The reviewer must confirm:

  1. Filing status matches the 12/31/2025 marital and household facts.
  2. Each dependent satisfies §152(c) or §152(d); Form 8332 is on file if applicable.
  3. SS taxable amount uses Pub 915 Worksheet 1.
  4. Tax computation uses Qualified Dividends and Capital Gain Tax Worksheet when LTCG/QDIV present.
  5. NIIT (Form 8960) computed when AGI > §1411 threshold.
  6. Additional Medicare Tax (Form 8959) reconciled to W-2 Box 6 + 1099 withholding.

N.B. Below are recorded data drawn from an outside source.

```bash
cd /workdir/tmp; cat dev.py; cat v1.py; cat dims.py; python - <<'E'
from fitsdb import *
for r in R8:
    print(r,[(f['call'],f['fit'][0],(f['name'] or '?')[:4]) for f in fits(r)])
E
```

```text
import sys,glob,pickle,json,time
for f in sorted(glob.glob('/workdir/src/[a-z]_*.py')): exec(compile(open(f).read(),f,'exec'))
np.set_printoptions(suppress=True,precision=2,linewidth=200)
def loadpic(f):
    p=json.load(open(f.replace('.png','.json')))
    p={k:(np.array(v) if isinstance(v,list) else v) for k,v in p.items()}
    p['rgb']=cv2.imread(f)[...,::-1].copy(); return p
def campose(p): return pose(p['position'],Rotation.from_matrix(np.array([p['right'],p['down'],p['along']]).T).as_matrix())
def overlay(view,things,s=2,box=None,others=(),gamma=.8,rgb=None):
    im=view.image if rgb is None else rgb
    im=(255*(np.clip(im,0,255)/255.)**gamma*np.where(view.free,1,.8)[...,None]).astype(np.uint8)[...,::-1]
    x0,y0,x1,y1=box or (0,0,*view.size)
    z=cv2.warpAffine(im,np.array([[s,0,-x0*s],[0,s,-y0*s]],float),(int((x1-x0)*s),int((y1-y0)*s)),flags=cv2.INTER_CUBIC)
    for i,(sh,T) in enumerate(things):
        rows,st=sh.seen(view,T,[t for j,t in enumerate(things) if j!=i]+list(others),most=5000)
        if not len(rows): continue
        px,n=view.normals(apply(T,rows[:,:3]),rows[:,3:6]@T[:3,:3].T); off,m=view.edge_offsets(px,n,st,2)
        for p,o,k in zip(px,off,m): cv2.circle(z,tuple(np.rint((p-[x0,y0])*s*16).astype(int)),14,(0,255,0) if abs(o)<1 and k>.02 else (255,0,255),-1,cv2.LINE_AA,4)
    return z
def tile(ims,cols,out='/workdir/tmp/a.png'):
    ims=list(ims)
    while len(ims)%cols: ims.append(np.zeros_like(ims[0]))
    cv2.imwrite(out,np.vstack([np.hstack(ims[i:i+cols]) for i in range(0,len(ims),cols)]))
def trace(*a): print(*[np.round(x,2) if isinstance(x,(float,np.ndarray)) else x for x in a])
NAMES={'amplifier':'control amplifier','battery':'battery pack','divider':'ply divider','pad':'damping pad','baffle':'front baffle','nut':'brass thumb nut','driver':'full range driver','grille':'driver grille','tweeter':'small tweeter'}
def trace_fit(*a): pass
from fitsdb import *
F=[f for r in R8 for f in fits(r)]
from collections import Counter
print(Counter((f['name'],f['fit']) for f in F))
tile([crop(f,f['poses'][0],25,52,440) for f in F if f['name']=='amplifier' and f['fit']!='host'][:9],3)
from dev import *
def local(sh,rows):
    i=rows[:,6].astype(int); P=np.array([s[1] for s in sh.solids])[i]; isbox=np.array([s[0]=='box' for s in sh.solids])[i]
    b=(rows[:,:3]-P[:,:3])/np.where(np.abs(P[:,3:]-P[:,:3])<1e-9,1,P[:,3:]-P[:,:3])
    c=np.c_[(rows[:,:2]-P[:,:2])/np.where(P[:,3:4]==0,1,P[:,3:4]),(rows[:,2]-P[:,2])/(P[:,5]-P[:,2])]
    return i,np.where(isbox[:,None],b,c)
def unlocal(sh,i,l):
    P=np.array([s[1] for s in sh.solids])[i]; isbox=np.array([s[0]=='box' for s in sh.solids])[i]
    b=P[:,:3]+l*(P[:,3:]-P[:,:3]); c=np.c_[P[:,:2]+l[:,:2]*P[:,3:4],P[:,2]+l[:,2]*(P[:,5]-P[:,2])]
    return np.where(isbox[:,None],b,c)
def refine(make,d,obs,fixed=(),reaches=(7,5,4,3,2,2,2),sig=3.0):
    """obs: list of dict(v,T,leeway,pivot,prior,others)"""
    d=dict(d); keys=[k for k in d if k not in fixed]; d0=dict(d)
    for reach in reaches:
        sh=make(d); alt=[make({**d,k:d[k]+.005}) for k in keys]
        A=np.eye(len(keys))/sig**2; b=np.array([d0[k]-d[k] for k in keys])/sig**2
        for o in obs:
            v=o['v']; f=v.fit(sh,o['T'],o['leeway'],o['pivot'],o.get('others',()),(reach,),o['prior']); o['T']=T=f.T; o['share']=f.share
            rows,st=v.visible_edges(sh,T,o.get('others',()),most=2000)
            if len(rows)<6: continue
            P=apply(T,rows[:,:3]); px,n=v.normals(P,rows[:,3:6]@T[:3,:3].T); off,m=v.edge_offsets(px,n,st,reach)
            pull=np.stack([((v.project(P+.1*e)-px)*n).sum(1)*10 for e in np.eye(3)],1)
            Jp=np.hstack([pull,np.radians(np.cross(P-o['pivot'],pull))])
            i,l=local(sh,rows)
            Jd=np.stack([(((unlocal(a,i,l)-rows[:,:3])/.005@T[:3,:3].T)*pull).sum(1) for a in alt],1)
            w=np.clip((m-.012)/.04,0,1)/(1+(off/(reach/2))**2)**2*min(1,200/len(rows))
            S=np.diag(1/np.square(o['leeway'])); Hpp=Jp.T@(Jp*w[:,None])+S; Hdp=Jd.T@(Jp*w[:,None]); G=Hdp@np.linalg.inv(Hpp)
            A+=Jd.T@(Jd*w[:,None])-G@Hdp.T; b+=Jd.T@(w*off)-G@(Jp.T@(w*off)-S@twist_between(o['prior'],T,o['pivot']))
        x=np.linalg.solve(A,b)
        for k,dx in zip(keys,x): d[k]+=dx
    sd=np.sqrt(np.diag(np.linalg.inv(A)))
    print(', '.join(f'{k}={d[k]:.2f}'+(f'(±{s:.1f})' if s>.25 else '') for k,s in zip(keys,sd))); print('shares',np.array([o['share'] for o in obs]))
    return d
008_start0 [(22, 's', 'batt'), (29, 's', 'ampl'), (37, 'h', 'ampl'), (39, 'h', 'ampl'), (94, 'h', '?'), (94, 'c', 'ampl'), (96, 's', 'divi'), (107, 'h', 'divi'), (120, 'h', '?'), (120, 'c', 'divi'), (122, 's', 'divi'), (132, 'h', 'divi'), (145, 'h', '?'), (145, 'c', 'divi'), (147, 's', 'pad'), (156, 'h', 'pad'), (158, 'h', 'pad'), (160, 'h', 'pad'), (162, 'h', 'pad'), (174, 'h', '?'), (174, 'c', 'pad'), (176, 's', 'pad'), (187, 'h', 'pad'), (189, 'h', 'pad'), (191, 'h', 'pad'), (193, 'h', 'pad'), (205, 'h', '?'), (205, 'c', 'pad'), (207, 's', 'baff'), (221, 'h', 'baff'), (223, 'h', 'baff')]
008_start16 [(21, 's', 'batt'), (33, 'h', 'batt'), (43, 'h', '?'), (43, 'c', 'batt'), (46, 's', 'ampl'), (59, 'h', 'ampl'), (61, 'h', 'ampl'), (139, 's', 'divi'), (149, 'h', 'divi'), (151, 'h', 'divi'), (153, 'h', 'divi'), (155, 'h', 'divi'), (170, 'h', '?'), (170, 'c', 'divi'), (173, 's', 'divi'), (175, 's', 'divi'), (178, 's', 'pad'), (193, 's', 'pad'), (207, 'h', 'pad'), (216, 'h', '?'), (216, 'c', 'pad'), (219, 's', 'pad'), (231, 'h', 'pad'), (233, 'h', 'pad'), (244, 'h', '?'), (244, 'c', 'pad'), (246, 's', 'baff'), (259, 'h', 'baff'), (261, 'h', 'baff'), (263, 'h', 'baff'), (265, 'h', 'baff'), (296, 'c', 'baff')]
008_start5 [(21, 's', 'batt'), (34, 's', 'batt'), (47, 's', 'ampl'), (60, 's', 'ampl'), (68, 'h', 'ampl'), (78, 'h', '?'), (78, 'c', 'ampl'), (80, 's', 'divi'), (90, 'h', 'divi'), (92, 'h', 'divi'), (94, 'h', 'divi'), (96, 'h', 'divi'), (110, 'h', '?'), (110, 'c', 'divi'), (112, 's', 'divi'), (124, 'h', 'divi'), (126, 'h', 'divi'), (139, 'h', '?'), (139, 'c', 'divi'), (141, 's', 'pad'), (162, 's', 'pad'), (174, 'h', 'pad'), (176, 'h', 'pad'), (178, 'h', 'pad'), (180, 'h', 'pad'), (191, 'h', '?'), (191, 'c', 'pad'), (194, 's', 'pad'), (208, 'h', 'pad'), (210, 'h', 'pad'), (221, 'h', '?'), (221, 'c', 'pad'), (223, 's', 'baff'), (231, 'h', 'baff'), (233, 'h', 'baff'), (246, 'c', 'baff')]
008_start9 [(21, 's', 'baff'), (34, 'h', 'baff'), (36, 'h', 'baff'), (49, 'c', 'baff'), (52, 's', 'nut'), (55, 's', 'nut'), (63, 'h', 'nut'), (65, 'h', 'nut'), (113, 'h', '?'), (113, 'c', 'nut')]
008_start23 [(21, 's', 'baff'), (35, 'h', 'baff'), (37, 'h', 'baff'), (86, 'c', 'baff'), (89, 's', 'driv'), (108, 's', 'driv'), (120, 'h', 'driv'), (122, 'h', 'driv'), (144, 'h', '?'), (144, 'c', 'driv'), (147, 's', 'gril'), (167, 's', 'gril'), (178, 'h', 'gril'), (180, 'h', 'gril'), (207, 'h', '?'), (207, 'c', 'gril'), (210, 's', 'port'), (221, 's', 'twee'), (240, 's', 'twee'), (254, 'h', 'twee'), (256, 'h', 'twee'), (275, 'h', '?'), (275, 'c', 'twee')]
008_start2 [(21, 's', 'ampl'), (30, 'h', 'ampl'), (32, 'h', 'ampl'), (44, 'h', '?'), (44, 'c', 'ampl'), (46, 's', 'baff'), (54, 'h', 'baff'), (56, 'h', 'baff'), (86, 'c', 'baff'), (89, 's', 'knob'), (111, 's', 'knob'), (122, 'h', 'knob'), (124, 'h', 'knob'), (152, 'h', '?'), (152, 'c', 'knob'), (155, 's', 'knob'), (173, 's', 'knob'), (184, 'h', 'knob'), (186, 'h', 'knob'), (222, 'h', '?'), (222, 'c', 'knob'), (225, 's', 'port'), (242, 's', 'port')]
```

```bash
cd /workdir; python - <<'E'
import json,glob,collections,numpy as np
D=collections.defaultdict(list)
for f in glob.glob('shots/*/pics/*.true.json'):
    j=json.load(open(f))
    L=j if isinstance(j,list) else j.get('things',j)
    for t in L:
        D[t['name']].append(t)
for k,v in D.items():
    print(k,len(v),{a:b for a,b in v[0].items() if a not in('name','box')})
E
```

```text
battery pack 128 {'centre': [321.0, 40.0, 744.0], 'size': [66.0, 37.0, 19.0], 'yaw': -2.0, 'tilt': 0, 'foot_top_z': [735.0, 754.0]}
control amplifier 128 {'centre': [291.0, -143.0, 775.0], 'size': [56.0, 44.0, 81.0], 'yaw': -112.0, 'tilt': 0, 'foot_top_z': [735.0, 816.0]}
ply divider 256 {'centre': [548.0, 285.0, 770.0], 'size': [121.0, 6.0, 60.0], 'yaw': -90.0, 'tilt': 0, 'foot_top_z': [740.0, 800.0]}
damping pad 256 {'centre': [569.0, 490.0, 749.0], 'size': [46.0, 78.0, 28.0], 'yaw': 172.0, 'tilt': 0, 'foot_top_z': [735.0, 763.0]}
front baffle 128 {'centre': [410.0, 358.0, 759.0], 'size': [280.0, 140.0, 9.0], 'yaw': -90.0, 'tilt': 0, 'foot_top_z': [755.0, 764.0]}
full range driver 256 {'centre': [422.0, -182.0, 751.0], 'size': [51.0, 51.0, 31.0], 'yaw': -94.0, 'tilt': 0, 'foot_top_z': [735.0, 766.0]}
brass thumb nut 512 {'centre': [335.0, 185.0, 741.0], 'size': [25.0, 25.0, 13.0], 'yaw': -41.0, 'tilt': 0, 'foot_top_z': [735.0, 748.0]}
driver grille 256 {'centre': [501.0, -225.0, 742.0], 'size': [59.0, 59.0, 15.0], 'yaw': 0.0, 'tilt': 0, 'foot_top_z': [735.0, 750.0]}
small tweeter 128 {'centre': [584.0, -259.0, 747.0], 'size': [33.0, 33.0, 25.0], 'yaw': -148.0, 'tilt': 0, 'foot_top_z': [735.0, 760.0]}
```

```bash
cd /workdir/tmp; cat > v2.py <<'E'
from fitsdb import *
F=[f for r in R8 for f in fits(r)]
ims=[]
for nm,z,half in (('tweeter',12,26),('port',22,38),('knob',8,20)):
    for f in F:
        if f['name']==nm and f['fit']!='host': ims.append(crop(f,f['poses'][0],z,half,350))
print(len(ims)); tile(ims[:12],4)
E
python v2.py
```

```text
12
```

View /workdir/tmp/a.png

  7. AMT (Form 6251) at least run mentally for ISO exercises, large PAB interest, or high LTCG with ordinary AMTI in phaseout.
  8. Schedule B questions Part III answered correctly (foreign account, foreign trust).
  9. SALT phaseout (OBBBA §70401(b)) applied if MAGI > $500k.
  10. §25D / §30D OBBBA termination dates verified for any 2025 credit claim.
  11. Kiddie tax Form 8615 for dependents with unearned income > $2,700.
  12. RMD satisfied for taxpayers age 73+ (§401(a)(9), §4974); 25% / 10% penalty on Form 5329 if not.
  13. 1095-A reconciliation on Form 8962 if marketplace coverage.
  14. Direct deposit routing/account verified character by character.
  15. Preparer signature, PTIN, firm EIN, and §6695 due diligence checklist (Form 8867 for EITC, CTC, AOTC, HoH) complete.

End of skill. Load alongside us-tax-workflow-base. Refer downstream to state assembly skills as applicable.